The test has been performed also on Linux in the same 10700K, and is still a factor 8 slower than Windows.

• Linux (Ubuntu 18.04.5): Intel i7 10700K, GCC: 290 to 300 ms
  • GCC flags: -O3 -pthread

If the number of iterations is increased by a factor 10, I get 2900 ms.

Answer 1

正如 Mike Robinson 回答的那样，这可能与 Windows 和 Linux 上的不同锁定实现有关。通过分析每个实现切换上下文的频率，我们可以快速了解该功能的开销。我可以做 Linux 配置文件，好奇是否还有其他人可以尝试在 Windows 上进行配置文件。

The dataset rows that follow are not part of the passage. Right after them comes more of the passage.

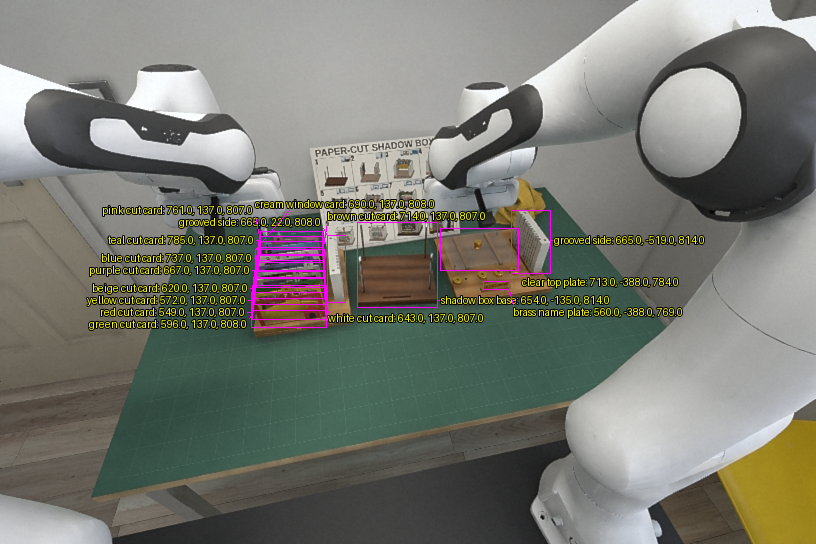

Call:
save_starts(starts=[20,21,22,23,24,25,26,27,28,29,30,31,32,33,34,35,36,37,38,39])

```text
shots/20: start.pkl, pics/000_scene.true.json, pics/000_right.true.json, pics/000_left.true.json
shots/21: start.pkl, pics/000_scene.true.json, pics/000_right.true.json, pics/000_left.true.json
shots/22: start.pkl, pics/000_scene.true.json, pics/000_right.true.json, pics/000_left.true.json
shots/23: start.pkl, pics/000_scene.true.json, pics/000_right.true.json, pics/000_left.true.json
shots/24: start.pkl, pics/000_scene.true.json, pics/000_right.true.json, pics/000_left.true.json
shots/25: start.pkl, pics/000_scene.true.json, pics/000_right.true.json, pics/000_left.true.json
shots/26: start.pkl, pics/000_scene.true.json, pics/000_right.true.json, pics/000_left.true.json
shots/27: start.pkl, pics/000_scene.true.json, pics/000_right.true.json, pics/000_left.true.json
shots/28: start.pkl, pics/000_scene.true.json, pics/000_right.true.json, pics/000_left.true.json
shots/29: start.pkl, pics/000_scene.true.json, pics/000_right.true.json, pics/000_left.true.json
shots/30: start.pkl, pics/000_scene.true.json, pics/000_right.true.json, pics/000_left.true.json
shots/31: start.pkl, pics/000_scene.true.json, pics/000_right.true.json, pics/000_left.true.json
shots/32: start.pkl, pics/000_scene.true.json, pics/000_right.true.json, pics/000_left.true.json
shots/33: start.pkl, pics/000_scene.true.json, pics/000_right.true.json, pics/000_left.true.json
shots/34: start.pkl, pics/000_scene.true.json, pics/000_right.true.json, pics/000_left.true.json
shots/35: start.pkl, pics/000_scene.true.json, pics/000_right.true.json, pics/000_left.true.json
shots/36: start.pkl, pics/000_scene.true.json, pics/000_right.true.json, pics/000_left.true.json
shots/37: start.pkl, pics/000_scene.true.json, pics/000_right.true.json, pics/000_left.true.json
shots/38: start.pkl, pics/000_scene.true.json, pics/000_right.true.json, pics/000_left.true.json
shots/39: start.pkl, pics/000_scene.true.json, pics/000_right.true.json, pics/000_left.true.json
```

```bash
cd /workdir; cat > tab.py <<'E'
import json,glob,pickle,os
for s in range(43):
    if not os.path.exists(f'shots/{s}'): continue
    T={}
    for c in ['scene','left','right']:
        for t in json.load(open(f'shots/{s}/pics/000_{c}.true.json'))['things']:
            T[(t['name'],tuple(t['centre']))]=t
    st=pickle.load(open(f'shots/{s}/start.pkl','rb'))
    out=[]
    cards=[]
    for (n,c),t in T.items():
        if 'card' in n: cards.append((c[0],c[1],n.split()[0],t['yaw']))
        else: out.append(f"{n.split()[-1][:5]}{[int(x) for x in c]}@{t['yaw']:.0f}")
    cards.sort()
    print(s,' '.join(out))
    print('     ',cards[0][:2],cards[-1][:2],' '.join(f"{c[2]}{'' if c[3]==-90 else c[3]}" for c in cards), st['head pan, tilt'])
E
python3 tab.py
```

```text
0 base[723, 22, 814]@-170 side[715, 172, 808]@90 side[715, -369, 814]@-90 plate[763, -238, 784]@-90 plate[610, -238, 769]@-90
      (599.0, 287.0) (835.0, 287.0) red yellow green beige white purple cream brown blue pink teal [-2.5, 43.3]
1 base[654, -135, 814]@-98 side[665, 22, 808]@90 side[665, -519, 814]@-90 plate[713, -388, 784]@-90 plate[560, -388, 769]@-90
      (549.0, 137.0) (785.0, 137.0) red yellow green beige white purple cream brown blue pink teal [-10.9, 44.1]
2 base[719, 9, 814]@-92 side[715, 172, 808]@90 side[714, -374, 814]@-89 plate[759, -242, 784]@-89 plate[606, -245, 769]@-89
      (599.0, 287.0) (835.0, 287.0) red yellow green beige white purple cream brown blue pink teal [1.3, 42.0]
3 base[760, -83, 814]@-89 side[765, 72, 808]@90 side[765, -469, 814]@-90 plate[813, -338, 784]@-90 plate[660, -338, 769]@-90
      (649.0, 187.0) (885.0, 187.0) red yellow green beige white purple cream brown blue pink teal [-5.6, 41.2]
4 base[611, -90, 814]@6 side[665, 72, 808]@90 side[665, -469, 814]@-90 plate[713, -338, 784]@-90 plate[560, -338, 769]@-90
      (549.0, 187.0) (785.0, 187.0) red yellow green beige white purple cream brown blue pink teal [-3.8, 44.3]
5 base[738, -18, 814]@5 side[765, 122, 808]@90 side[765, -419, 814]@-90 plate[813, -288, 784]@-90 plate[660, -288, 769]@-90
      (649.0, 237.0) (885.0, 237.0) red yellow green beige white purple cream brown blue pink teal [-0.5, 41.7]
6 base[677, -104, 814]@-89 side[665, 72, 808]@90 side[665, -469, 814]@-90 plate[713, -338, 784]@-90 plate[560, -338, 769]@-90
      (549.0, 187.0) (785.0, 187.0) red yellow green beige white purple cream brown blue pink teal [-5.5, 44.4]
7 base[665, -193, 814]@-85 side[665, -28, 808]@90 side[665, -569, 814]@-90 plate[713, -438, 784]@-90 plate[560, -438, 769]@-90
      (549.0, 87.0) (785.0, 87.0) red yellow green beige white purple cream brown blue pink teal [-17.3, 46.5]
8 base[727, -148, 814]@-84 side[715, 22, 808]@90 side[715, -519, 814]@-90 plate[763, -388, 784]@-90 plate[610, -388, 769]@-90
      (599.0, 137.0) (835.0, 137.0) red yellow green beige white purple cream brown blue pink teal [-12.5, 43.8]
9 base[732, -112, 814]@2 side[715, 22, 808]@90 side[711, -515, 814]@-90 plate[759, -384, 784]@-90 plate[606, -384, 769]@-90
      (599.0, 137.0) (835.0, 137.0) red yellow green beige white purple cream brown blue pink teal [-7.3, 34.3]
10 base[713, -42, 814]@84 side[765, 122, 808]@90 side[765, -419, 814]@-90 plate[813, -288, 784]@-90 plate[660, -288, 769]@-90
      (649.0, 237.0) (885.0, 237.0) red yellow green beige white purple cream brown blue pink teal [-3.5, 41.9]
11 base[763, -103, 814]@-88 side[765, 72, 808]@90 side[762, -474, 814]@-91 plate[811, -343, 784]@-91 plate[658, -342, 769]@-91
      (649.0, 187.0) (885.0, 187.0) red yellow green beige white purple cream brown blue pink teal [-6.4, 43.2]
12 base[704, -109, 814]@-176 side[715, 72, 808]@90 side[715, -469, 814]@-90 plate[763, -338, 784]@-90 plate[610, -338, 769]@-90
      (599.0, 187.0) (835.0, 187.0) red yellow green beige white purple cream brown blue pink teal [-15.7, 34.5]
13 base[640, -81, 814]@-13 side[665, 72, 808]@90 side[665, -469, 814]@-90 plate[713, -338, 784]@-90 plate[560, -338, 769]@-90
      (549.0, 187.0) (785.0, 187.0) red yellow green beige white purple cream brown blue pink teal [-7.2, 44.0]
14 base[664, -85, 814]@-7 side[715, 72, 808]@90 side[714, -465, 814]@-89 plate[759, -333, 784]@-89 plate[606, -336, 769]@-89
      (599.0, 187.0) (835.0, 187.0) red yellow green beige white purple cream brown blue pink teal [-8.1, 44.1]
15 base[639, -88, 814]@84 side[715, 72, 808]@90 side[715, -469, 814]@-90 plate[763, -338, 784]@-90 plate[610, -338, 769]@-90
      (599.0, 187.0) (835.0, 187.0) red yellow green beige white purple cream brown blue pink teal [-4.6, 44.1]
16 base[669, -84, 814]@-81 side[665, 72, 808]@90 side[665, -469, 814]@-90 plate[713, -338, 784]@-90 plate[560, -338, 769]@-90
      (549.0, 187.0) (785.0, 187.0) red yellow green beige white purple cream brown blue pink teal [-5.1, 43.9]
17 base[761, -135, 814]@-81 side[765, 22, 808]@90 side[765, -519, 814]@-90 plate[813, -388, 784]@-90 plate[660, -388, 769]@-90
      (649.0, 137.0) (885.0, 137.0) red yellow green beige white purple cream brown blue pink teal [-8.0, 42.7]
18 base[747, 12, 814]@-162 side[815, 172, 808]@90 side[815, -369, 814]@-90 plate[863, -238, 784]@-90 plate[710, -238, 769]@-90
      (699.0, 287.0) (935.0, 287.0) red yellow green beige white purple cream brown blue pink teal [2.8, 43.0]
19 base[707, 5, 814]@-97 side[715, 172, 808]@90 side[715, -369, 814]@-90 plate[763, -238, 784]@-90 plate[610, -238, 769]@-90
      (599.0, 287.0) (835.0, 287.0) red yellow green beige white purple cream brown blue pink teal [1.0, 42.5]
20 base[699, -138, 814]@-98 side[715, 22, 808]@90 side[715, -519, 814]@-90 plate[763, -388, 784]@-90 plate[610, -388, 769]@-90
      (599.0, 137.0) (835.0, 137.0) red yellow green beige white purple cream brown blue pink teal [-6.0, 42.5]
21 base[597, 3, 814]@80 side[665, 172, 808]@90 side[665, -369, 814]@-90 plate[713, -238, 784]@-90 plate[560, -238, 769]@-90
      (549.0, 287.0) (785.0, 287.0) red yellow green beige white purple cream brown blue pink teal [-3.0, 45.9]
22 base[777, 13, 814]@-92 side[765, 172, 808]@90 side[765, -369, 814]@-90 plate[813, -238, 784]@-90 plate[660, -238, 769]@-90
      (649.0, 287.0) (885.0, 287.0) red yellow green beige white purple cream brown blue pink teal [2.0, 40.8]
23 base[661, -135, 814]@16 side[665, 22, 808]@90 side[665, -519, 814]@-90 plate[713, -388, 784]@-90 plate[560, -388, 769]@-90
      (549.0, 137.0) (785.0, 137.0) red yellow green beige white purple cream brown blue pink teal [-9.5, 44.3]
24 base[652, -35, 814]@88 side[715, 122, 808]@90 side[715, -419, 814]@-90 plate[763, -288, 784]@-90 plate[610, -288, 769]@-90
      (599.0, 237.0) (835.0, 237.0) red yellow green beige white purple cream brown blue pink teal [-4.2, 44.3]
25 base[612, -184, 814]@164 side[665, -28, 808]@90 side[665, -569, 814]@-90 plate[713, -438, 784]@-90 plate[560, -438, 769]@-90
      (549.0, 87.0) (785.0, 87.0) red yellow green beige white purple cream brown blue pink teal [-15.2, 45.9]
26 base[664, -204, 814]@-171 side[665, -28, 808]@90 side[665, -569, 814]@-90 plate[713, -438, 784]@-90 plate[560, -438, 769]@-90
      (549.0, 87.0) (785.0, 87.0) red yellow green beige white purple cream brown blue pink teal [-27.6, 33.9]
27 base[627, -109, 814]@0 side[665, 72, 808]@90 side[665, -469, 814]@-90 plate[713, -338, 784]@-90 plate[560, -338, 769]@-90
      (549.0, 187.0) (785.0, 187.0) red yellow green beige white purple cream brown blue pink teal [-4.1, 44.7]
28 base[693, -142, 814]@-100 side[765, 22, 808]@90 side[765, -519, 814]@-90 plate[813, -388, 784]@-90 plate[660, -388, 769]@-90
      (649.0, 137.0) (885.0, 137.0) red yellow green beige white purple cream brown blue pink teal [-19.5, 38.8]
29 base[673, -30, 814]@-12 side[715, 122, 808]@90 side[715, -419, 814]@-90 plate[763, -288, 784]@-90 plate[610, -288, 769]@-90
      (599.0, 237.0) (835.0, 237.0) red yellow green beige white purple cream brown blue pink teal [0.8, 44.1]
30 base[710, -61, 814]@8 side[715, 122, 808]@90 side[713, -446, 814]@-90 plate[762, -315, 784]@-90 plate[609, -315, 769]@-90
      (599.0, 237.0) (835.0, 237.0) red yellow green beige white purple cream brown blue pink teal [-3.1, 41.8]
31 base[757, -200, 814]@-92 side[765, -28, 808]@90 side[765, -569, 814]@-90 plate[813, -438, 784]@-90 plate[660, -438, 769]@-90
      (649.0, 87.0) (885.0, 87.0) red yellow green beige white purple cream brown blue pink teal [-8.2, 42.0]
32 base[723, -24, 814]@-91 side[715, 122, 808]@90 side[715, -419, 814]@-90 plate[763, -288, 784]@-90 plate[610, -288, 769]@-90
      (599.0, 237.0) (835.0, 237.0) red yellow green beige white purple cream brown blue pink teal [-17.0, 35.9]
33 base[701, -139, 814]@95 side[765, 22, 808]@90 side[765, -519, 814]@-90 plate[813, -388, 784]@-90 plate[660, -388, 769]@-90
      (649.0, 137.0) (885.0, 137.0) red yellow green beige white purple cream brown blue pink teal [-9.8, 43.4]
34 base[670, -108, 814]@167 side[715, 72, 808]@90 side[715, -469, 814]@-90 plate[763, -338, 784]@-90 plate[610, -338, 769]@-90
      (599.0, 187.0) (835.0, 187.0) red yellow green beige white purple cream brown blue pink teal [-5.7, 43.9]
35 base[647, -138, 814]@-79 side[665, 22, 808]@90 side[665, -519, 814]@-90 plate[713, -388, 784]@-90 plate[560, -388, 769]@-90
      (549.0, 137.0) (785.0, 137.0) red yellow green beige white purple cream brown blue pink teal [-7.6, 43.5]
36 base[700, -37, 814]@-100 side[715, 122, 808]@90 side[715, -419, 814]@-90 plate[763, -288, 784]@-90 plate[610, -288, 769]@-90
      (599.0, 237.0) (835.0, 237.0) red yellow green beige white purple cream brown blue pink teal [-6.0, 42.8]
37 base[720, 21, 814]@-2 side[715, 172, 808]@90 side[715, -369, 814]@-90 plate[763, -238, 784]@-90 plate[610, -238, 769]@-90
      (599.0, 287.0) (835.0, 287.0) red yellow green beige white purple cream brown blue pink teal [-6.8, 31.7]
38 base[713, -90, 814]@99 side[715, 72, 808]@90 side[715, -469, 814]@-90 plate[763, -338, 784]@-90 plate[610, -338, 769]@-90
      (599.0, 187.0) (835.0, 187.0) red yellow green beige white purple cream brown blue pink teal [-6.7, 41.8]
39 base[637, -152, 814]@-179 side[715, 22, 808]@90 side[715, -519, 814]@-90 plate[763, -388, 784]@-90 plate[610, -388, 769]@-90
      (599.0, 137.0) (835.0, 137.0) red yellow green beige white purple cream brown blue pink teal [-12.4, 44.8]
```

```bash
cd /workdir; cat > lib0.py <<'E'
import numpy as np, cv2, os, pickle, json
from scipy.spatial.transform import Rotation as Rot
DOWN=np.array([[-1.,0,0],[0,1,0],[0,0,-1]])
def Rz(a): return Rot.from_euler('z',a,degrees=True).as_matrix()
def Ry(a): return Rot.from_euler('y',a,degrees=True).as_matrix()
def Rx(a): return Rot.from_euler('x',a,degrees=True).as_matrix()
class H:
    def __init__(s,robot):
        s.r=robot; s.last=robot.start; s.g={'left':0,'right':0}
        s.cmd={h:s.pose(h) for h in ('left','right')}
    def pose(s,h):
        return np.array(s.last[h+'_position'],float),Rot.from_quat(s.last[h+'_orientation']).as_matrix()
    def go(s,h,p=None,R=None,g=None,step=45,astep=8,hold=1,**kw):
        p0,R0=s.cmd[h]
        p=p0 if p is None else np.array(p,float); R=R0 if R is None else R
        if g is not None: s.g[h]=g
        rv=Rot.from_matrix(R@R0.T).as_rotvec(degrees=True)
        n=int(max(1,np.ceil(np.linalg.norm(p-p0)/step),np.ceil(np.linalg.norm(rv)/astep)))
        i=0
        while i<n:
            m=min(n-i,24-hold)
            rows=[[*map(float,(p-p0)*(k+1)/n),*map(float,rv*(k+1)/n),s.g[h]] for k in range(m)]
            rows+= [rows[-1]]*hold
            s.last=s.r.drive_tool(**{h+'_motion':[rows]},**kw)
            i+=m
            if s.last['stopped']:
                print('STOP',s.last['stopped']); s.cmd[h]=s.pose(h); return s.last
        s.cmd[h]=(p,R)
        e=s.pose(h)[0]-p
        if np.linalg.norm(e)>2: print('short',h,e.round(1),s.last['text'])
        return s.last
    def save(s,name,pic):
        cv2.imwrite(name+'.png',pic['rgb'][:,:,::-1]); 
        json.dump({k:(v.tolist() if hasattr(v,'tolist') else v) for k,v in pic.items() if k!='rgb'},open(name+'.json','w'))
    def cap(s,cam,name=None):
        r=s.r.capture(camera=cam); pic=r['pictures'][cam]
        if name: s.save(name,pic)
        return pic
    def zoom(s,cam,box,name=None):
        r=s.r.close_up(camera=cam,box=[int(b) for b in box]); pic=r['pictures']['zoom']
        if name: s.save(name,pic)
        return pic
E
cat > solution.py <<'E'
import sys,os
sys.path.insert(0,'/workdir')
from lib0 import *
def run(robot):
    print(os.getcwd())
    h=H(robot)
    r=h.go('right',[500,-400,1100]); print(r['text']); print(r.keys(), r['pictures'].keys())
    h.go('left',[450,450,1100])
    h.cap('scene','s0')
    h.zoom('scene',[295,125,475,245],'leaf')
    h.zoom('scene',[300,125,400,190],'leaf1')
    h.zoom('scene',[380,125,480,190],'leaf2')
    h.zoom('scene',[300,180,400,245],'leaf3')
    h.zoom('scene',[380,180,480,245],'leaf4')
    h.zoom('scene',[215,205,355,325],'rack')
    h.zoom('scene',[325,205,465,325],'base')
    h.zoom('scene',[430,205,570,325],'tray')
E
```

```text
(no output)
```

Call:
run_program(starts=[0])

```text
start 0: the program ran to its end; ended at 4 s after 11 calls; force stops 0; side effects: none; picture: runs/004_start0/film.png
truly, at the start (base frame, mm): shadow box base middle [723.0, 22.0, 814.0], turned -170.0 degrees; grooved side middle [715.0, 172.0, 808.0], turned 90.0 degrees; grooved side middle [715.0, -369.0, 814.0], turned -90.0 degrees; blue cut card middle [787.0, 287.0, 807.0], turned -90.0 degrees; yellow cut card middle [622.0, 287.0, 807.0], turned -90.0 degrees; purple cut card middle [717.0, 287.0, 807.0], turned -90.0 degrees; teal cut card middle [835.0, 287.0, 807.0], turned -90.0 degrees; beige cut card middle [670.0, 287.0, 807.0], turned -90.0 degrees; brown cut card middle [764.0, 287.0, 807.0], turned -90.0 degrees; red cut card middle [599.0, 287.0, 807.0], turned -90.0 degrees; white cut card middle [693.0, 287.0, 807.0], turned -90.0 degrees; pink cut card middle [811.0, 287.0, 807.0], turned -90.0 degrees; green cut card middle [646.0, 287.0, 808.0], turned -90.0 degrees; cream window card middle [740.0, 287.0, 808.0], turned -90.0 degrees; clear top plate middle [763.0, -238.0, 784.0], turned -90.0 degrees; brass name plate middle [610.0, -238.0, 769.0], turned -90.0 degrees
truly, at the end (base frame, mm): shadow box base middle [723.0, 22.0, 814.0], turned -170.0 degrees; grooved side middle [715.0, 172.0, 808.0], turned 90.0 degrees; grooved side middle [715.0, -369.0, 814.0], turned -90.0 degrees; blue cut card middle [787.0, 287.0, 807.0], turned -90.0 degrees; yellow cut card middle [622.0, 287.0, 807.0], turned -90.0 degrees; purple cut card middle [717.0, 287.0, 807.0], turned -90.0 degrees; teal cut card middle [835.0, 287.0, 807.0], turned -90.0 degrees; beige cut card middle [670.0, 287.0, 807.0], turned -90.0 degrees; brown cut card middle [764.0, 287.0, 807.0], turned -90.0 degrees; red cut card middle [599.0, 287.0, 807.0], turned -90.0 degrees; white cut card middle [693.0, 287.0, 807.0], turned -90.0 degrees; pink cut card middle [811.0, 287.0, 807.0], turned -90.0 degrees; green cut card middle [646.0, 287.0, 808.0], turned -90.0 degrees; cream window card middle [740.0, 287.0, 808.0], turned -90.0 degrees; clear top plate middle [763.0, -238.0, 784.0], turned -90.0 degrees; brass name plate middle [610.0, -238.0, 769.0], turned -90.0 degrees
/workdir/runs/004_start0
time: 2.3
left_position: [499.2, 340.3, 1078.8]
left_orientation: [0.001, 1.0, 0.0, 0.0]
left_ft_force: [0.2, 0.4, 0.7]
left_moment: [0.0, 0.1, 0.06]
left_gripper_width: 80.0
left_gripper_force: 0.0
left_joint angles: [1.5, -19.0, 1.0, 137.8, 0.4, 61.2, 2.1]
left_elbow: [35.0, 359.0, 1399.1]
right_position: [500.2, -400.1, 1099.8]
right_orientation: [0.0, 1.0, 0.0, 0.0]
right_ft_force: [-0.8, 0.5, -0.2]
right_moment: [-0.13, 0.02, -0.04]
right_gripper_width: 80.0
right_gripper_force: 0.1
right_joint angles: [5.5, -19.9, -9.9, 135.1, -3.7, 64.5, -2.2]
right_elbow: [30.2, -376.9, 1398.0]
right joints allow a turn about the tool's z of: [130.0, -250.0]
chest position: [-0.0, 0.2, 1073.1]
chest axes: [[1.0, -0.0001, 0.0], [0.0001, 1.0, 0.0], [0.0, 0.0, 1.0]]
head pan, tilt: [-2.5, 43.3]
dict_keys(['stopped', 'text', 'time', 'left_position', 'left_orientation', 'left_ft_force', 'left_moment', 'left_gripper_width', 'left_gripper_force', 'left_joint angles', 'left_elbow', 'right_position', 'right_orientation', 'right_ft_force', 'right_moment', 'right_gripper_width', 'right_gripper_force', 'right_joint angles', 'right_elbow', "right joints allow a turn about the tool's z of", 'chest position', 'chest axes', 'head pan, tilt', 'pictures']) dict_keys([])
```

我在 Intel(R) Core(TM) i9-8950HK CPU @ 2.90GHz CPU 上运行 Ubuntu 18.04

我用 编译g++ -O3 -pthread -g test.cpp -o ping_pong，并记录了如何使用此命令切换上下文：sudo perf record -s -e sched:sched_switch -g --call-graph dwarf -- ./ping_pong 我使用此命令从 perf 计数中提取了一份报告：sudo perf report -n --header --stdio > linux_ping_pong_report.sched

报告很大，但我只对这一部分感兴趣，该部分显示记录了大约 200,000 次上下文切换：

# Total Lost Samples: 0
#
# Samples: 198K of event 'sched:sched_switch'
# Event count (approx.): 198860
#

我认为这表明性能非常糟糕，因为在测试中，有一些n=100000项目被推送和弹出到双缓冲区，所以几乎每次我们调用end_reading()or 时都会进行上下文切换end_writing()，这就是我期望使用std::condition_variable.

Answer 2

像这样一个大问题可能与各自的锁定实现有关。 分析器应该能够分解进程被迫等待的原因。这两个操作系统之间的锁语义和功能完全不同。